Do I have proof she was out to harm my children? Nope. But whatever she was doing, it was inappropriate and too personal for my liking. I never want to live in fear, but I DO take serious precautions while in public with my kids. It’s not just men we need to be on the lookout for.
I realize this type of information can help others. The following points are things we talk about at home, including precautions we take in public. Some of these are common sense, some more intense, but you can never be too careful.
1. NEVER let a child use the restroom alone. (I don’t even allow this at church )
2. Inform your children that an adult should NEVER be asking them for help finding something, lifting something. Huge red flag!
3. Inform your children that an adult should never try to get you to get in their vehicle saying things like, “Your Mom is running late. She told me to take you home.” Or any similar conversation.
4. One point I hate to add in, but I recently said this to my children: “If someone is trying to get you in their vehicle and threatens to hurt me, your siblings, your friends, or your family if you do not comply, know this is just to try to scare you. DO NOT think about what they would do to someone else. YOU RUN. In the case that you are grabbed, you kick them straight in the groin, and run.”
5. If my toddler is in the shopping cart (I usually baby wear to avoid this), I keep my hand on him the entire shopping trip. Turning around, hand on baby. Picking up an item, hand on baby.
6. When loading groceries, this is how I protect the kids from being taken: Hold the baby at all times while loading the groceries. Unlock the van door and load the big kids into their seats, open the back of the van to load groceries. LOCK the van while I’m loading the groceries. I have the keys in MY hand like an upside down V, ready to punch anyone straight in the eyes that comes at me. Close the back. Get into the van with the baby, lock again. Climb to the back to buckle up the baby, all while safe inside the locked van. This may sound extreme, but its such a chaotic time that predators are looking for frazzled and distracted moms. There is no way something can steal your vehicle without your keys or access to the front.

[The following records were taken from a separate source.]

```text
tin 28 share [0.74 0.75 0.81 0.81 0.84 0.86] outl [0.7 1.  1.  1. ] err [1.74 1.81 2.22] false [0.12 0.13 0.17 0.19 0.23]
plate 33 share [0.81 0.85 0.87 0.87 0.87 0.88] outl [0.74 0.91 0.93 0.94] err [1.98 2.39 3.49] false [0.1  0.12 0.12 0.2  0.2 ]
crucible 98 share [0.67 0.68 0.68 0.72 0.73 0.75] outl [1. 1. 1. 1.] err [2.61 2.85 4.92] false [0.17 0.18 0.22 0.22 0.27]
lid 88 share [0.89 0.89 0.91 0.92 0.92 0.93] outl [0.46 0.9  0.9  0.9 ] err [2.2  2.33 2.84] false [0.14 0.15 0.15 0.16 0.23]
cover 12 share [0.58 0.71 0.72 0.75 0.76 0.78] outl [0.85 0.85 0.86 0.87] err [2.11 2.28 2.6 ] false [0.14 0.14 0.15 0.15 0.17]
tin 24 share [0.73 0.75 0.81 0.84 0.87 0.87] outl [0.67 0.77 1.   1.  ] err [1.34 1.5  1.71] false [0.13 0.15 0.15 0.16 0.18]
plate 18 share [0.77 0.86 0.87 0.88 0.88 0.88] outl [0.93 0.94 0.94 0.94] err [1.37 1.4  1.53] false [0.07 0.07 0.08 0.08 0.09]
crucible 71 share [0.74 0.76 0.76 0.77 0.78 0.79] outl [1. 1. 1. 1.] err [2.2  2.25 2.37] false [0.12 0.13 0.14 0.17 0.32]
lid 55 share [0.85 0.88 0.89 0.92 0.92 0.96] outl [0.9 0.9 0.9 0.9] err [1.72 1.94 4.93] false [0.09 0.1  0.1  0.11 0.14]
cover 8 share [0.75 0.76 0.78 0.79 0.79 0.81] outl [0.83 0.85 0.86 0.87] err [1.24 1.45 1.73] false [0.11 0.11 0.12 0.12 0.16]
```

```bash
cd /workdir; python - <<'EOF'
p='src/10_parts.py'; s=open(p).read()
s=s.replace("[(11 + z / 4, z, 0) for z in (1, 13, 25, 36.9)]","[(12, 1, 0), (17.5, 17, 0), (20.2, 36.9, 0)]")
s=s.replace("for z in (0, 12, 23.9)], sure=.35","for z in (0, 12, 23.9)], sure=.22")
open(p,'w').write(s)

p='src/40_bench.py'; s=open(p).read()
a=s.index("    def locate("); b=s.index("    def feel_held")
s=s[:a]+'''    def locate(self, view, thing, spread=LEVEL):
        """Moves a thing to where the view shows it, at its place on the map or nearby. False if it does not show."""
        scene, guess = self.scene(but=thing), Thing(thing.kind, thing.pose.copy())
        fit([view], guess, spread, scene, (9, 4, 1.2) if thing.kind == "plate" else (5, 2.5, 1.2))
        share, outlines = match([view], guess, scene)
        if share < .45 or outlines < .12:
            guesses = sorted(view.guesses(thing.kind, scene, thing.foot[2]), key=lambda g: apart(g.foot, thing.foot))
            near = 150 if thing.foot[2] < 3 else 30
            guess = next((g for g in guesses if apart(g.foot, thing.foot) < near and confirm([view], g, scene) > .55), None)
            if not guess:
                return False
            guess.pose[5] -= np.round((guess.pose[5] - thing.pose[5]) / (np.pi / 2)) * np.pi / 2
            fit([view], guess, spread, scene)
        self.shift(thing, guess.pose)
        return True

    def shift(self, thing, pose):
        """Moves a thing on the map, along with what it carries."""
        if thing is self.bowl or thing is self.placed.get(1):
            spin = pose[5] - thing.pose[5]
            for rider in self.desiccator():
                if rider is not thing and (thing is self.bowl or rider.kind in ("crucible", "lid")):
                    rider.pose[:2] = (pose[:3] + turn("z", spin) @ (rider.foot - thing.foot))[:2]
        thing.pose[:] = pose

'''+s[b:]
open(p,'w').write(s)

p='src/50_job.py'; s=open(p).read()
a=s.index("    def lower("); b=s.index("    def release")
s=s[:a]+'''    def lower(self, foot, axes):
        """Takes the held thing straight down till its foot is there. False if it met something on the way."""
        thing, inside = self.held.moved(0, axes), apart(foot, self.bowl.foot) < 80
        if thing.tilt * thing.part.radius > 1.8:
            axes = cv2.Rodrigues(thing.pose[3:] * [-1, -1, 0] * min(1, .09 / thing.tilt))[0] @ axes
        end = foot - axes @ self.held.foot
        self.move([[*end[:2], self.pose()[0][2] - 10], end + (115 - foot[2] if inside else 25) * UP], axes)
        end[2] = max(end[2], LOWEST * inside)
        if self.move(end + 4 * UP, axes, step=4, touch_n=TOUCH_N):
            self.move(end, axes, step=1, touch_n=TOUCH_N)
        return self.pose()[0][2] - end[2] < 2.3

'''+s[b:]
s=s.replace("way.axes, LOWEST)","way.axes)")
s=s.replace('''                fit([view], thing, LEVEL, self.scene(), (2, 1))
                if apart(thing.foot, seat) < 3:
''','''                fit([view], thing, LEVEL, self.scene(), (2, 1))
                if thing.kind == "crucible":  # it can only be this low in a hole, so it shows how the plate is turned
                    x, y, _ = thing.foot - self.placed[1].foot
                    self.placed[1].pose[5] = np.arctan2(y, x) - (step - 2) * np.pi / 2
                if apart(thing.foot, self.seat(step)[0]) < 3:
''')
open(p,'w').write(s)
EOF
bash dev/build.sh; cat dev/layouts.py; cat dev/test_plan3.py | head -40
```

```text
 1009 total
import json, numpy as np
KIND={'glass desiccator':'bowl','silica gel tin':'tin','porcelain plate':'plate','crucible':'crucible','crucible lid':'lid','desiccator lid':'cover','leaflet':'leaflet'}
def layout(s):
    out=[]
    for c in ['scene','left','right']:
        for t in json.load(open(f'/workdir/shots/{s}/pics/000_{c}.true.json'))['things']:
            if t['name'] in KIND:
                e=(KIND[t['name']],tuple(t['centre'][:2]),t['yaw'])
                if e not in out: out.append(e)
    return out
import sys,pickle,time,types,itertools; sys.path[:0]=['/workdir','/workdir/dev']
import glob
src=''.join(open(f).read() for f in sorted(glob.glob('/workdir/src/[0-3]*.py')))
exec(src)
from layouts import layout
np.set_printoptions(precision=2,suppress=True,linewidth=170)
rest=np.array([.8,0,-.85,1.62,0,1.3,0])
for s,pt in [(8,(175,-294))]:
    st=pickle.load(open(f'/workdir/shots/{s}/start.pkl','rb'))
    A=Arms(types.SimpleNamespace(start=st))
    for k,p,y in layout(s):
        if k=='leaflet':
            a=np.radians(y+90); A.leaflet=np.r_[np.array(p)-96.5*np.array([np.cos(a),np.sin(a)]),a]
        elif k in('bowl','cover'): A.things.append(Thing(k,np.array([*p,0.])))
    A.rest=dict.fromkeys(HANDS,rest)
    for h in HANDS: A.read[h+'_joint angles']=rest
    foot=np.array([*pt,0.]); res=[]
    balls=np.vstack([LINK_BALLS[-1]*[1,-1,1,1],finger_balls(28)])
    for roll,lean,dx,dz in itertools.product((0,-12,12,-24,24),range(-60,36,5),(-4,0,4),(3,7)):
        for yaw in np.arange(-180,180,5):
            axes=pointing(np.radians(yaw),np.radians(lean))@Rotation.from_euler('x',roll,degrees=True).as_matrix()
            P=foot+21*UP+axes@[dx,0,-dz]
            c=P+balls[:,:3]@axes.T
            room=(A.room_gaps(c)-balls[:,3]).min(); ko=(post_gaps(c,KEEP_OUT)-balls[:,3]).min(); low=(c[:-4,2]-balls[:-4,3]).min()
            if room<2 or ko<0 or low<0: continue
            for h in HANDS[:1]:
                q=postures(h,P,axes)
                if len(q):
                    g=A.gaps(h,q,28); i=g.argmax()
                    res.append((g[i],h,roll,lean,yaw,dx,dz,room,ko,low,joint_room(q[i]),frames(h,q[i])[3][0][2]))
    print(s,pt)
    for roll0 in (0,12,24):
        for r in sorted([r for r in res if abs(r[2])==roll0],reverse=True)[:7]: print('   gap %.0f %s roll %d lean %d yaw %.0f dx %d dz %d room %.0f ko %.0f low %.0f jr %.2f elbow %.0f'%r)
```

7. If I have my older children with me during an outing, we all hold hands. If I have a shopping cart, they know to hold onto the cart the entire time. No one runs off.
While I am teaching my children safety, I am also teaching them grace, kindness, respect and love for all people. Many of you after reading this may feel that I am a drill sergeant, or that my children don’t have much freedom. That’s far from my parenting style.
Unfortunately in this world we live in there are bad people who target women and children. It’s my job as a mother to be informed, and to live an informed life. What does that mean? Well, if you are informed, it’s your job to act like it. While we, as parents, have many duties and responsibilities, our number one priority is to protect our children from harm. Physical, Sexual, Mental, Verbal. All of it.
I am also teaching them a lot about grace. I tell them to give people the benefit of the doubt. I remind them what it’s like to make a bad choice after having a difficult day. These things are different from someone directly trying to harm you. I am teaching them the difference. I am showing them the line between blatant choices to harm, and inadvertently causing hurt feelings or strife.
People can be forgiven for poor choices or actions, but as for my children’s safety – I’ll kick your ass before you harm my babies!